As for the $800 grand he paid, Schiffer insisted the bank appraisal came in even higher.

“If that house on that lot were for sale where I live, it would cost $15 million at least,” he said. “But I’ve never looked at this as an investment.

“We put it back on the market as kind of a coin toss to determine where we go in our lives. If the house sells for a reasonable price, then we’ll take that as a sign from God or whatever higher power you want to call it. If the house doesn’t sell, we will probably live in it.”

Meanwhile, how does he justify asking almost $200,000 more for a house he has done nothing to improve since buying it 18 months ago?

“I may be ahead of the curve,” Schiffer said, “but more and more people are starting to understand that there’s artistic merit and value to these (midcentury modern) houses that insurance companies, banks and mortgage companies don’t yet recognize.”

Apparently, the Spokane County Assessor’s department has begun to recognize their value. Last year, Ferris House was appraised by the county at $382,610. This year, its value is pegged at $759,810.

Joe Hollenback, county appraisal supervisor, surmised that the valuation doubled because of the sale price, as well as photos and other information available online.

“I would bet that what’s going on (with Ferris House) is that they found that one buyer who happened to be from California, appreciated that midcentury look, and wasn’t familiar with our market,” Hollenback said.

What chance would someone have of successfully contesting the new county appraisal?

“Probably zilch,” Hollenback said. “That property is so unique; I don’t know where the fee appraiser found comps. But the people who sold it thought it was worth more than $759,000. The broker who listed it thought it was worth more. The buyer believed it was worth more. An appraiser said it was worth more, and apparently a bank agreed.
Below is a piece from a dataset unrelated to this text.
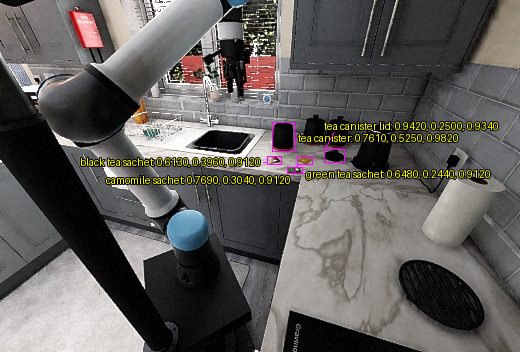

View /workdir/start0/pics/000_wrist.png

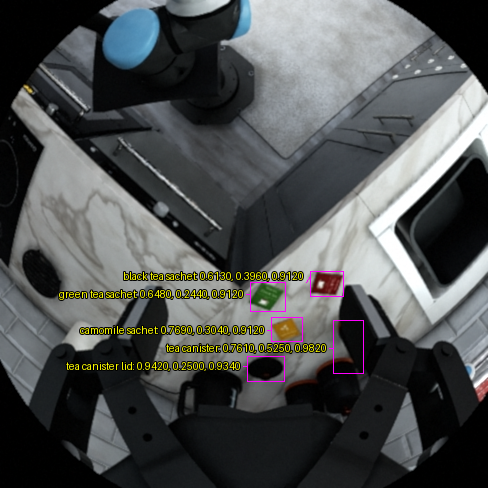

“Whether or not that’s the home’s true market value, I don’t know,” Hollenback said. “You’d have to test it in the market again.”

When told the house is back on the market for $1 million, Hollenback replied, “Good luck with that.”

Realtor Dinnison found a needle in a haystack before. Maybe he can again.

Meanwhile, Sam Ferris, whose only interest in the house now is sentimental, keeps his spokanemidcentury website up and running.

“I still feel the house has architectural and design value worth sharing,” he said. “It continues to attract attention from all over the world.”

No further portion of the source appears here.